忽然,高佑輝像是意識到了什麼,頓時失神。
「那我先走了。」
梁慎翎卻打斷他的雜思,然後扭下油門朝著來時的路離去。
斑佑輝卻還佇立在公司大樓的正門前,想不起來自己方才是如何能將那句話說出口。
──那句要她路上小心騎車的話語。
然而,在前一分鐘才要她小心騎車的梁慎翎,卻在轉角之後,險些側身撞上一輛白色三菱。
「搞什麼鬼啊!你想死嗎?!」
車里的男人降下車窗,就先對著騎摩托車的人叫囂。「轉角是不會稍微看一下哦?!」
看著車窗內的男人,梁慎翎並不打算拉起防風鏡,而是逕自入檔就想起步離開。
車上的人卻早她一步打開車門,擋住了她的去路。
「你這個人……」林宜儒緊接著下車,直視著眼前這個連安全帽都不肯拿下來的人。「你差點撞到我,難道連說聲對不起都不會?」
道歉是小事一樁,和他面對面卻是她最不想做的。
她猶豫、掙扎、毫無動靜。
「你啞巴嗎?!還是耳聾?!」林宜儒見對方對他視若無睹,怒氣更是一發不可收拾。
「好!你不說話是不是?」他不容許任何人這樣對待他,于是雙手抱胸,穩穩站在對方的車前。「我就跟你耗在這里。」
梁慎翎不禁嘆了一息。
原來過了這麼多年之後,這個男人還是一樣無聊。
她總算舉起雙手,將頭上的安全帽取下,順勢甩了甩長發,然後定神目視眼前的林宜儒。
──不可否認,他還是一樣英挺迷人。
但她已經不再愚昧了。
「OK,我道歉。現在你可以讓開了嗎?」
那一瞬間,林宜儒怔愣了好一會兒。除了對方是個女人的事實讓他震驚之外,他似乎覺得這張臉孔有些熟悉……
「你聾了嗎?」梁慎翎冷眼看著他,借了他的一句話。
「你……」忽然,早已模糊褪色的記憶頓時涌現,甚至逐漸清晰。「你是那個女人?」
只是他壓根兒想不起對方的名字。
見他這樣的反應,梁慎翎更是厭惡。「我有名有姓,我不叫‘那個女人’。還有,請你現在就滾回你的車上,我很忙。」
林宜儒先是一愣,隨即提起笑容。
「怎麼這麼久沒見面,你的脾氣還是這麼火爆?」
听了他的話,梁慎翎哧笑一聲。「難道你看不出來我的脾氣只針對你?」
「別這麼小心眼。」林宜儒朝她走近了些。「當年好聚好散,大家往後見到面還是朋友,不是嗎?」
「我有選擇朋友的權利。」梁慎翎別過頭去。
她在這一刻才知道法律的約束力有多麼重要,否則她應該早就筆直朝著這個男人撞上去了吧?

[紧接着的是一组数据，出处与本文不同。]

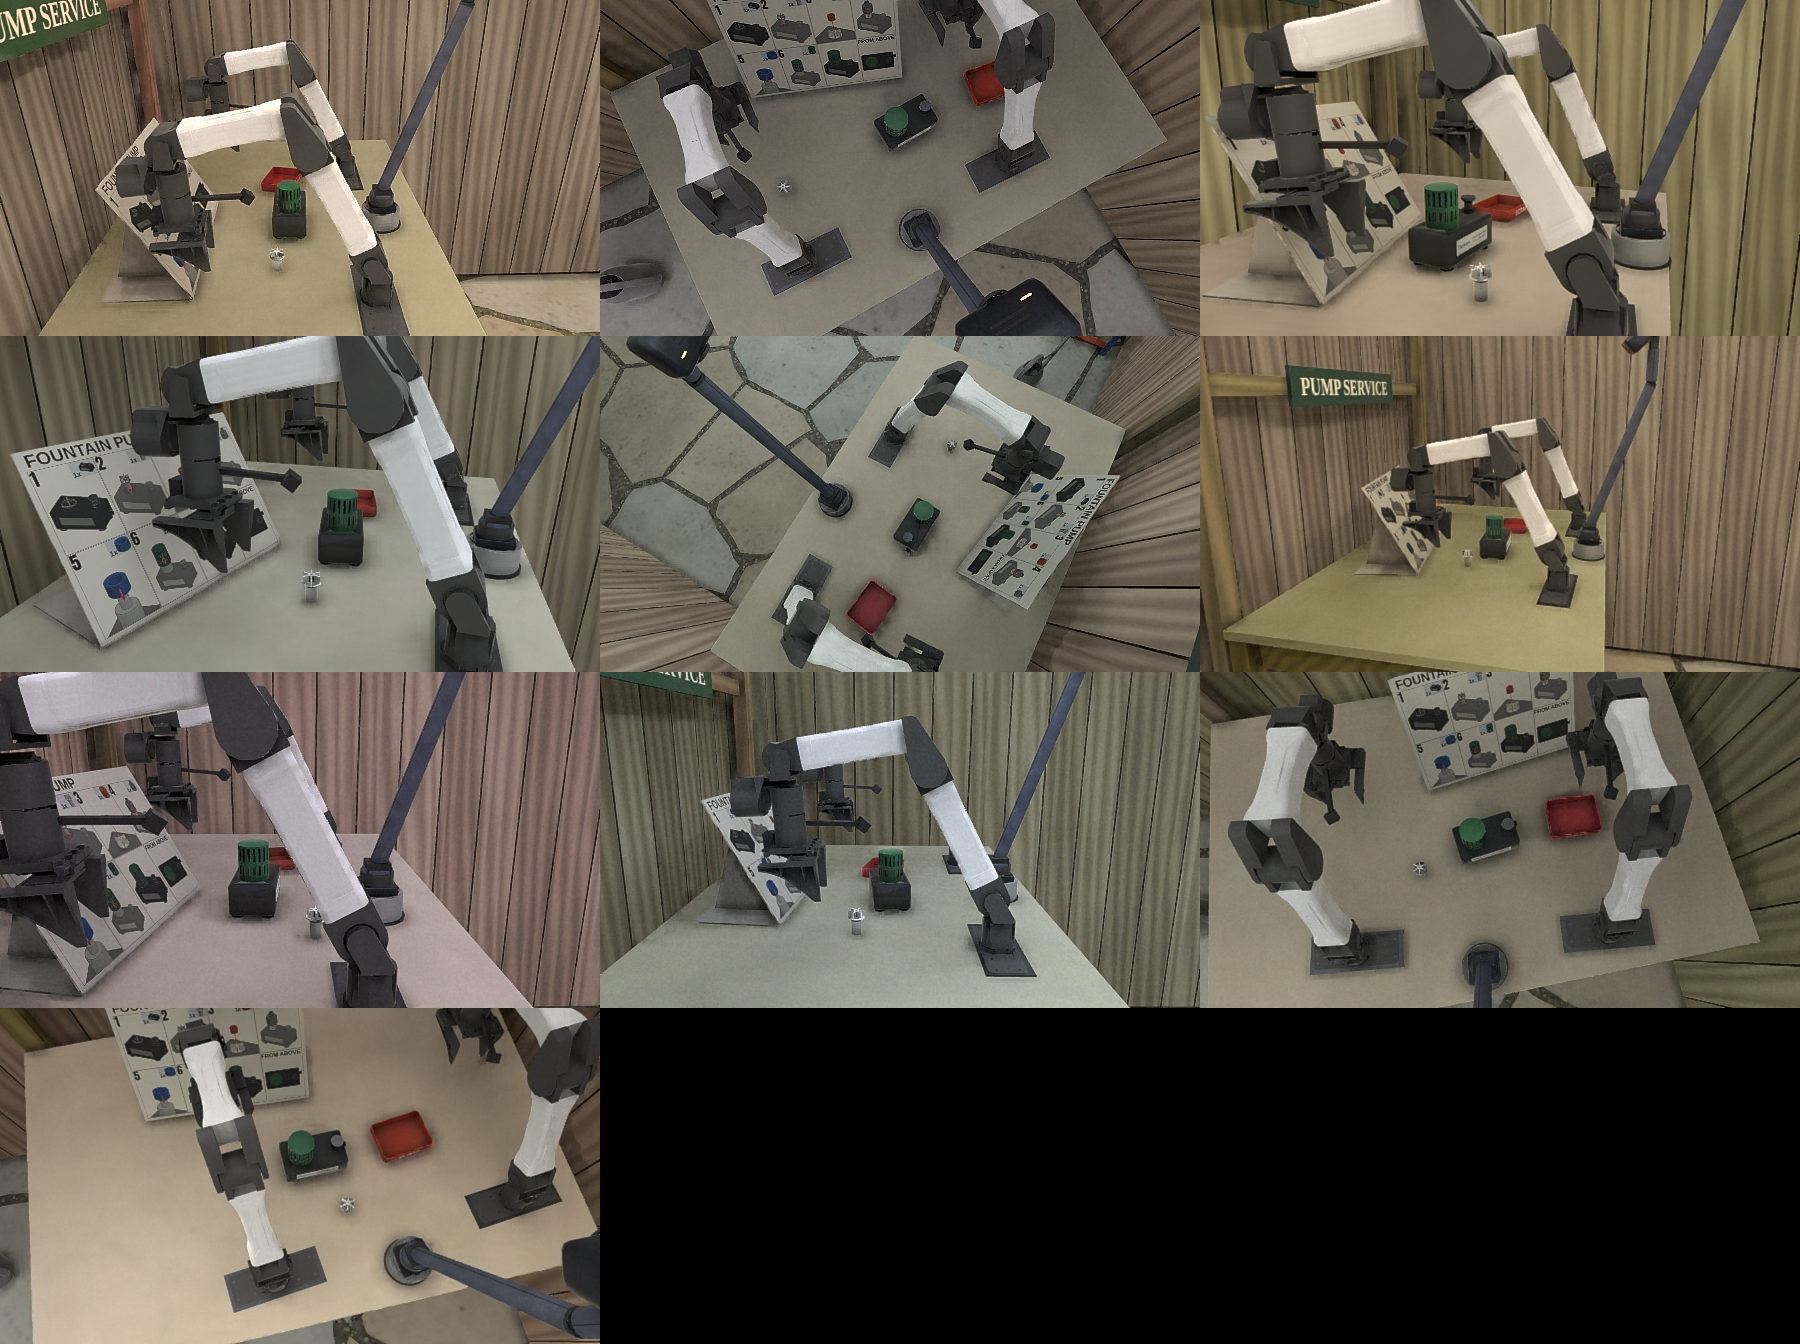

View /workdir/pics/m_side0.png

「先別說那些不愉快的過去了,」林宜儒擅自轉移了話題。「你怎麼會來這個地方?」
撇開她的火爆脾氣不談,暫時也別看她那身令他不敢恭維的穿著,她那張臉孔確實比四、五年前還要來得更加標致、冷艷、秀麗……
「干你什麼事了?」
不過,梁慎翎只消一開口,就能將他腦海里的綺想給打得煙消霧散。
「你一定要這麼仇視我嗎?」
林宜儒始終保持著微笑。「再怎麼樣我也是很有誠意的跟你道歉過……你就別在意那時候的事了吧。」
「我沒空和你閑扯這些。」梁慎翎怒視了他一眼。「你再不讓開的話,我就報警。」
說完,拿起安全帽就要戴上。
「你,等等。」
忽然,她這樣子的動作,反讓林宜儒想起了某個畫面。
「你……該不會是‘送’某人來上班吧?」他曾經在遠距離之外看著這個女人戴上安全帽的模樣。
「是又怎麼樣?」
「哦,原來如此。」林宜儒笑了幾聲。
難怪高佑輝前陣子會忽然那麼介意那條項煉的事。
他想,或許這個女人曾經讓高佑輝看過那條項煉,或許她曾經告訴過對方有關于那段感情的細節。
如此一來,梁慎翎是否早就知道那條項煉的謊言?
瞬間,所有的事情都被串連了起來,包括高佑輝對他的態度突然急遽降溫這一點。
「你笑什麼?」伸手不打笑臉人這句話,在此時此刻一點也不符合人性。
被她冷冽的聲音喚醒,林宜儒先是揚揚眉。
「沒什麼,只是忽然想起了一些事。」
先不論她和高佑輝是什麼樣的關系,有些事情還是先自首會比較「體面」一點。
于是,他先故作欲言又止的模樣,猶豫了幾秒。
「當年有件事情我一直想告訴你,只是你躲我躲得實在太徹底了,所以這幾年來我還是耿耿于懷。」
他的話讓梁慎翎起了警戒,卻也勾起了人類與生俱來的好奇心。
瞧她好奇起來的眼神,林宜儒不禁在心里暗喜。
「是這樣的……」他輕咳了一聲,又悄悄地向前走近了兩步。「你還記得我以前送你的那條項煉吧?」
梁慎翎哼笑出來。
她當然記得。若不是他親手為她做了那條項煉,她也不會因為他那幾句甜言蜜語而深陷泥沼里。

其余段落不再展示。